Miró detenidamente a su primo y se dio cuenta de que su ropa estaba manchada de sangre; de igual manera, apestaba a algo que le recordaba al monstruo al que había pertenecido la capa que vestía Parker en ese mismo momento.
-¿Estás bien?- preguntó John.
-S-Sí, creo que estoy bien, sí- Parker parecía estar medio ido-. ¿Tú cómo estás, John? Has llegado a salvo...
-Sí, ha sido fácil. El vigilante de seguridad tenía razón- John miró por encima del hombro de su primo-. ¿Y la gente con la que venías?
-Ya te contaré.
-¿Seguro que estás bien?
-Necesito una cerveza, un polvo, y luego te lo cuento todo.
-Creo que deberías...
-¡John, joder!- Parker se quitó la capucha, dejando ver su cara de enfado y cansancio-. ¡Te he dicho que estoy bien!
-¡Vale, vale! Qué genio...
-Estoy bien, y tengo planes para estos poderes- Parker sonrió de manera enigmática-. Siempre hablamos de llegar alto, John.
-Sí, así ha sido siempre.
-Y ahora tenemos una oportunidad.
-Una oportunidad de que nos peguen un tiro, Spiderman nos pegue telaraña en el culo, o la Cosa nos patee los huevos de aquí a Chicago.

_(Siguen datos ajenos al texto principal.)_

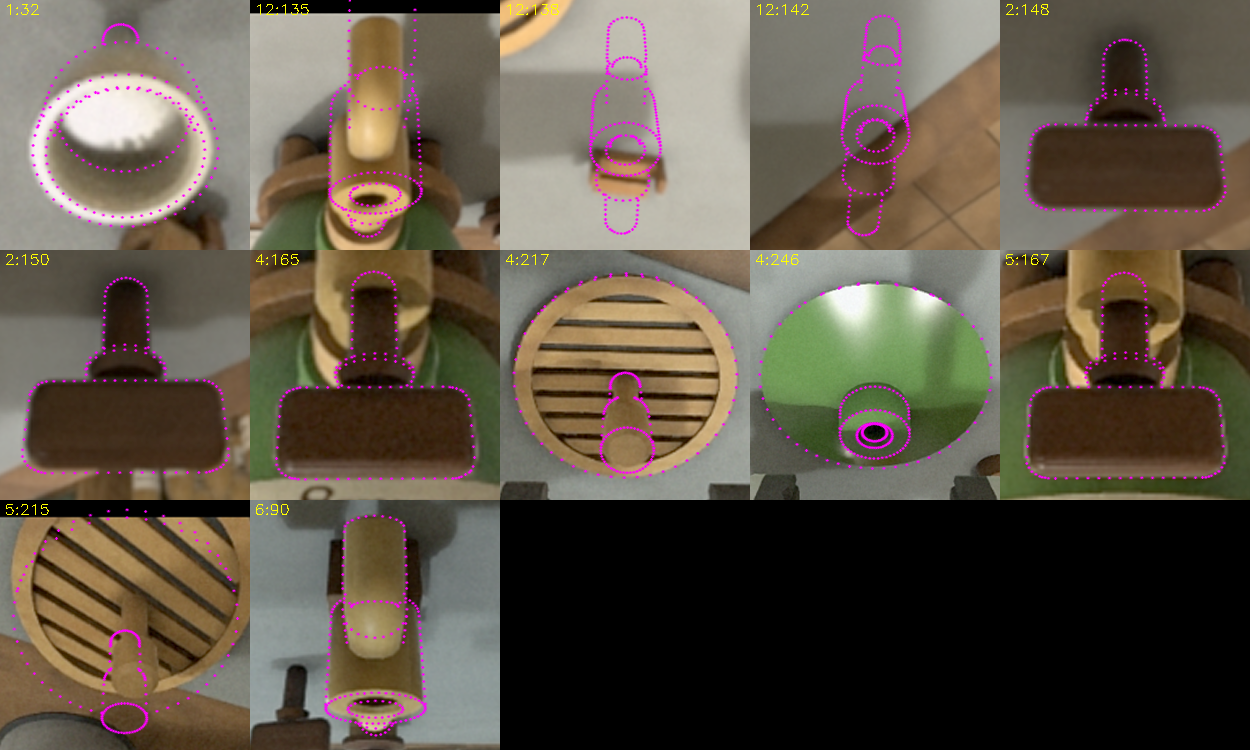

-No lo entiendes, John- Parker le señaló la capa-. Tenemos poder, ambición, y cabeza. Somos más listos que los capullos que van por ahí con trajes de colorines y buscando venganza porque sus madres no los querían. Tengo el poder para ayudar a los míos, aprovecharme, llegar a lo más alto... Ayudarnos a nosotros, John.
-Todo es pensarlo, sí.
-La oportunidad está aquí, primo, y pienso aprovecharla. ¿Te apuntas?
-Si no se acaba el mundo...
-Si no se acaba, empezaremos poco a poco, e iremos ascendiendo. Primero, tenemos que descansar, hablar de todo lo que ha pasado hoy, intentar sobrevivir a todo esto, y luego... ¿Sabías que el trono de Kingpin está vacío?
John sonrió a su primo, y éste le devolvió la sonrisa.
-Me gusta eso que has dicho, primo- dijo John, aunque no demasiado confiado aún.
-El trono de Kingpin, sin Kingpin- Parker Robbins volvió a señalarle la capa-. ¿Qué te parece... el Encapuchado?
1.- Ver la primera saga de la serie.